Elke papierlade wordt op dezelfde wijze gevuld.
In het volgende voorbeeld wordt papier in lade 1 geplaatst.
|
|
Selecteer het juiste papierformaat en invoerrichting met behulp van de papierformaatknop op de lade. Anders kan het apparaat beschadigd raken of kunnen er afdrukproblemen ontstaan.
Trek de papierlade voorzichtig uit. Stel de papierformaatknop in op basis van het papierformaat en de richting van het papier in de lade.
Trek de lade voorzichtig naar buiten tot hij stopt, til de voorzijde van de lade op en trek hem dan uit het apparaat.
Plaats de lade op een vlak oppervlak.
Knijp in de klem van de zijgeleider en schuif deze tot het gewenste papierformaat.
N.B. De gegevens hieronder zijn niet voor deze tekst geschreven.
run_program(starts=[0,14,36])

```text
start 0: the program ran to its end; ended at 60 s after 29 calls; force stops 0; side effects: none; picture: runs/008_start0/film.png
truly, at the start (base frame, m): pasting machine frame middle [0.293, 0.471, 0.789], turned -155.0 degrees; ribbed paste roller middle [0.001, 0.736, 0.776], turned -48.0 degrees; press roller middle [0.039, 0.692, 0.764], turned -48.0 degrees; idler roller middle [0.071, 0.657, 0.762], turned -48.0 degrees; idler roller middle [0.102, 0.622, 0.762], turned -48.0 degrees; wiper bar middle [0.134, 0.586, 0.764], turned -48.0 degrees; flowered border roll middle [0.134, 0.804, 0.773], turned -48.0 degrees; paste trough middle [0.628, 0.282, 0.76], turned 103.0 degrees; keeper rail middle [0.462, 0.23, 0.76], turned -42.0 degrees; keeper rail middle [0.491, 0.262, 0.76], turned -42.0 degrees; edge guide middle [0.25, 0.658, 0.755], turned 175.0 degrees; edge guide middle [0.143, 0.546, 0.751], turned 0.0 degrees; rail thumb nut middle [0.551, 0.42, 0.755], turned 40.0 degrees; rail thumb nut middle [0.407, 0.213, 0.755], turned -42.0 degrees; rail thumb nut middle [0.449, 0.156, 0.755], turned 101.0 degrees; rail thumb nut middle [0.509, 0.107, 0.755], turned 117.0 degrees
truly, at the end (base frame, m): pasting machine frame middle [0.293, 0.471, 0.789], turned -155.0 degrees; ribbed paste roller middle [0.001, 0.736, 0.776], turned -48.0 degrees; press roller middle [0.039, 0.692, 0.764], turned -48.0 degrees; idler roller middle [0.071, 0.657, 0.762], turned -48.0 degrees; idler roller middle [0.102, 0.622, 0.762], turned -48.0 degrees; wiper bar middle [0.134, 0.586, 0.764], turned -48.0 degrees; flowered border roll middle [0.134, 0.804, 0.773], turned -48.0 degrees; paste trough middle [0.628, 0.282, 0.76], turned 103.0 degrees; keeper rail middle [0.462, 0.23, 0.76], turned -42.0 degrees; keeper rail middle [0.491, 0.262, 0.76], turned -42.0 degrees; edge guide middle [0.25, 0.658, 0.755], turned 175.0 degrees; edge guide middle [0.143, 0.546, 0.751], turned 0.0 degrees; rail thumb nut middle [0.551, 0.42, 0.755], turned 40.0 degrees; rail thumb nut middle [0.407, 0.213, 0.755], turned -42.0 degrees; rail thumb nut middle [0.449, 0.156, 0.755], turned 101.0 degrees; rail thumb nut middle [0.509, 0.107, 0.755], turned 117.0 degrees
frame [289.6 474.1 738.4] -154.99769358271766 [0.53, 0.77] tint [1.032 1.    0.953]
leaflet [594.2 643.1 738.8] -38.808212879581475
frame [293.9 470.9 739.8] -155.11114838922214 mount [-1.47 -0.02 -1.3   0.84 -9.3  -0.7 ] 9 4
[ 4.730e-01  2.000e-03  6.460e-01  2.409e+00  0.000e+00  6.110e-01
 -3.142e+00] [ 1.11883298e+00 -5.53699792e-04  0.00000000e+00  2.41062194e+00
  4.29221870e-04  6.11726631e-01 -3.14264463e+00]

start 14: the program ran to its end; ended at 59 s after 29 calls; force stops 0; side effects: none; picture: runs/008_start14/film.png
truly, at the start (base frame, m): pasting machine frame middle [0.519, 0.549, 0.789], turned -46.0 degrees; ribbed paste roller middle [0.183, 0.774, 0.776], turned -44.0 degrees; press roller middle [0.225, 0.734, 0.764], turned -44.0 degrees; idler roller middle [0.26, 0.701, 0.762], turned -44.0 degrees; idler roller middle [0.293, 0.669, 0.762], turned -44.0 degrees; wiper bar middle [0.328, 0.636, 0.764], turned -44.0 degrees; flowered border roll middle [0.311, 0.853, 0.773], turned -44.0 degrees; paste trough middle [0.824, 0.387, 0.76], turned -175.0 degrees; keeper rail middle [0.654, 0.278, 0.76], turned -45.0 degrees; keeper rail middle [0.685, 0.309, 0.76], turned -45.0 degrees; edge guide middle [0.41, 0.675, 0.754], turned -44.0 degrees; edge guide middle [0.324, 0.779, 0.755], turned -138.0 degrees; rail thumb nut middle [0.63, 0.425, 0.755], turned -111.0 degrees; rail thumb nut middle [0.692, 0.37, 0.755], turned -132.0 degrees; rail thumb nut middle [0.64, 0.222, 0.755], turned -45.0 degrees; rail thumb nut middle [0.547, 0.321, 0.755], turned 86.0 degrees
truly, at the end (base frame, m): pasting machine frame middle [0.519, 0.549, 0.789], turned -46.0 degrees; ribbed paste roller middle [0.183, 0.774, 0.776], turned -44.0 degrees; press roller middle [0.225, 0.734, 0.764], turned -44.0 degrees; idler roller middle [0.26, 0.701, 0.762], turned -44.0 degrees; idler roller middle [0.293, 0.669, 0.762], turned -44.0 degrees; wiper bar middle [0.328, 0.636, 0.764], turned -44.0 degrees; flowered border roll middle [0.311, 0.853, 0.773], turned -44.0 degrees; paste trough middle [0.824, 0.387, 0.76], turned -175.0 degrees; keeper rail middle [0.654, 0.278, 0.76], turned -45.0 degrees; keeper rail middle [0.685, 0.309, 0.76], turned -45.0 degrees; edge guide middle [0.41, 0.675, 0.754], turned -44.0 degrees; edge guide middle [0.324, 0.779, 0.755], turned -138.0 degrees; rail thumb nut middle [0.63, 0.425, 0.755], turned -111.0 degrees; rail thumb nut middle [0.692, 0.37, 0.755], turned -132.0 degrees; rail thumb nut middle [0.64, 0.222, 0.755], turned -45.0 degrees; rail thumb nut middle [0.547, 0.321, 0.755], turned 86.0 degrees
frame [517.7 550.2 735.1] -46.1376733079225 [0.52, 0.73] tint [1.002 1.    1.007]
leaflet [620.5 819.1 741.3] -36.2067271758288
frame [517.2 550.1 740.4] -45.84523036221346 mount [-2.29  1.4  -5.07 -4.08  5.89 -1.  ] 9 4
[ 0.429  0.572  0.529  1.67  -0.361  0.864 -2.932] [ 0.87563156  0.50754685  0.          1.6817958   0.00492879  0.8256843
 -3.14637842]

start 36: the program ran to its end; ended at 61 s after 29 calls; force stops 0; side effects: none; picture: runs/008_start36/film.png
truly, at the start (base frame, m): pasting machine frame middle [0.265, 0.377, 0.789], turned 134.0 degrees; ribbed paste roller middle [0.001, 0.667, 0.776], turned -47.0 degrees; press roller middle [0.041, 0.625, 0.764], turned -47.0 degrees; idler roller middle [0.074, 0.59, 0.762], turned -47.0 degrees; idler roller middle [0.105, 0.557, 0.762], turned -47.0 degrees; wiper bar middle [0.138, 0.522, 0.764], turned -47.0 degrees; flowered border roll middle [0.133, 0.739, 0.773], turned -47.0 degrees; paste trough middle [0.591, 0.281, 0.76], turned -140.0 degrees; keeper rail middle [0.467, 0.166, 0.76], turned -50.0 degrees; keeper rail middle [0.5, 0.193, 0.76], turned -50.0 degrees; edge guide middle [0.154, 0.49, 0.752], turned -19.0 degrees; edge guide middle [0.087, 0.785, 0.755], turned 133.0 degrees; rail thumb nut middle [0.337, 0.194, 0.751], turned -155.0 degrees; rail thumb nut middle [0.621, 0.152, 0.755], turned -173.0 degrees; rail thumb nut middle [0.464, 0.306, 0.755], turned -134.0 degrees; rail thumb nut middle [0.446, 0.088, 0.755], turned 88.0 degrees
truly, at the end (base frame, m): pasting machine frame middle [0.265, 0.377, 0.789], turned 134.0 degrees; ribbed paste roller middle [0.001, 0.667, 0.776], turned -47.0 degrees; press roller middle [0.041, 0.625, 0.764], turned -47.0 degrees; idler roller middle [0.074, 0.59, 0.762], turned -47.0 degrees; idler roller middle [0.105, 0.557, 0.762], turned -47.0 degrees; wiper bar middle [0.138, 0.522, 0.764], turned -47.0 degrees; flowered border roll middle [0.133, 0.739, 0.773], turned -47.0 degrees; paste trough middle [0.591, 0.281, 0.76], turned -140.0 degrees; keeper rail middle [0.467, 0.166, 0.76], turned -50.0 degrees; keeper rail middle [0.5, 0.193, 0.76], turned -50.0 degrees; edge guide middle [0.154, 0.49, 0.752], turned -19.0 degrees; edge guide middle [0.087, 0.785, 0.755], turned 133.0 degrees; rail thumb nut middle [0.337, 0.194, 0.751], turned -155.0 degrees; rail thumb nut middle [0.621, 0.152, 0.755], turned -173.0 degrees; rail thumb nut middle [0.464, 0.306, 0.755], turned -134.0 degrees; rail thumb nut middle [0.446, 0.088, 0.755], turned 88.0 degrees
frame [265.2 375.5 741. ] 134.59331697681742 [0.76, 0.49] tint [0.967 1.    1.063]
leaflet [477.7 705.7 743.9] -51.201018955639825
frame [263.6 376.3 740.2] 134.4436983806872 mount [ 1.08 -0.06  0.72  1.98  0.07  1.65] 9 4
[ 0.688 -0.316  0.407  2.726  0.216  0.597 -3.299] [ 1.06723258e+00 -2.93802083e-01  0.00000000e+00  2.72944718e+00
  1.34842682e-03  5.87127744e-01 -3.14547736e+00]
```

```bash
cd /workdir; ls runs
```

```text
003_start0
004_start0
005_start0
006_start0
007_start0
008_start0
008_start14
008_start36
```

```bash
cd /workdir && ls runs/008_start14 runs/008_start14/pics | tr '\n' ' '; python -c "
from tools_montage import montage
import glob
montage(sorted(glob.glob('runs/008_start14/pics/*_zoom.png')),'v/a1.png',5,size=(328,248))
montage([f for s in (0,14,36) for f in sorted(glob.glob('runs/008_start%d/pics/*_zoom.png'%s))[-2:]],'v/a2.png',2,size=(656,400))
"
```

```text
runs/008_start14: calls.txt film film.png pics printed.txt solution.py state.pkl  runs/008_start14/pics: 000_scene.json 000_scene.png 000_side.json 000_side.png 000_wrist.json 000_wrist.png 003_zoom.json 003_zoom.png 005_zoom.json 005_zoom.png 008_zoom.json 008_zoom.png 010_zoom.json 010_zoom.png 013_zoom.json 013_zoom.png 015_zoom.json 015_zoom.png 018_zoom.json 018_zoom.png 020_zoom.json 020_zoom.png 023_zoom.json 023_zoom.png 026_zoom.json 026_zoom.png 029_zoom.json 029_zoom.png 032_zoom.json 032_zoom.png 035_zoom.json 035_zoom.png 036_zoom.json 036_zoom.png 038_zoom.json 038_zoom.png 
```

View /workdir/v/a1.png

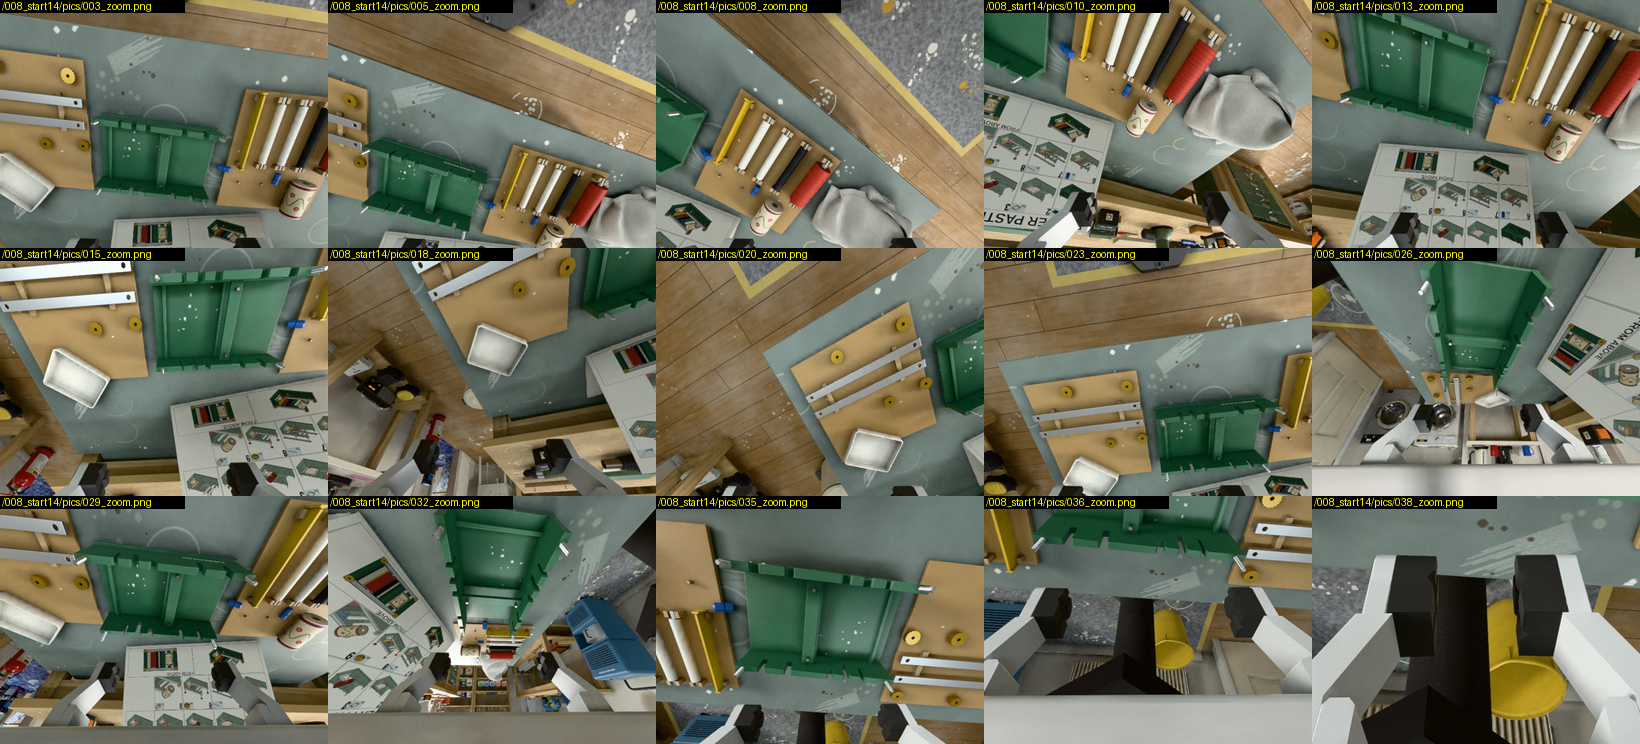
Knijp in de eindgeleider en schuif deze naar binnen tot het standaardformaat.
Waaier de stapel even los voordat u deze in de lade plaatst.
Plaats het papier zodanig dat de afdrukzijde naar beneden ligt.
Stapel het papier niet hoger dan de limietmarkering.
Schuif de papiergeleiders tegen het papier zodat er geen ruimte meer tussen zit.
Verplaats het papier in de lade niet meer dan een paar millimeter.
Overmatige verplaatsing van geladen papier kan ertoe leiden dat de papierranden beschadigd raken rond de openingen van de liftplaat van de lade, waardoor vellen papier verkreukelen of vastlopen.
Til de voorkant van de lade omhoog en schuif de lade voorzichtig in het apparaat totdat deze stopt.
Zorg om papierstoringen te voorkomen, dat de lade stevig is geplaatst.
Als u papier gebruikt dat groter is dan A4 of 81/2 × 11 in lade 1, raadpleeg dan Papierspecificaties en papier bijvullen.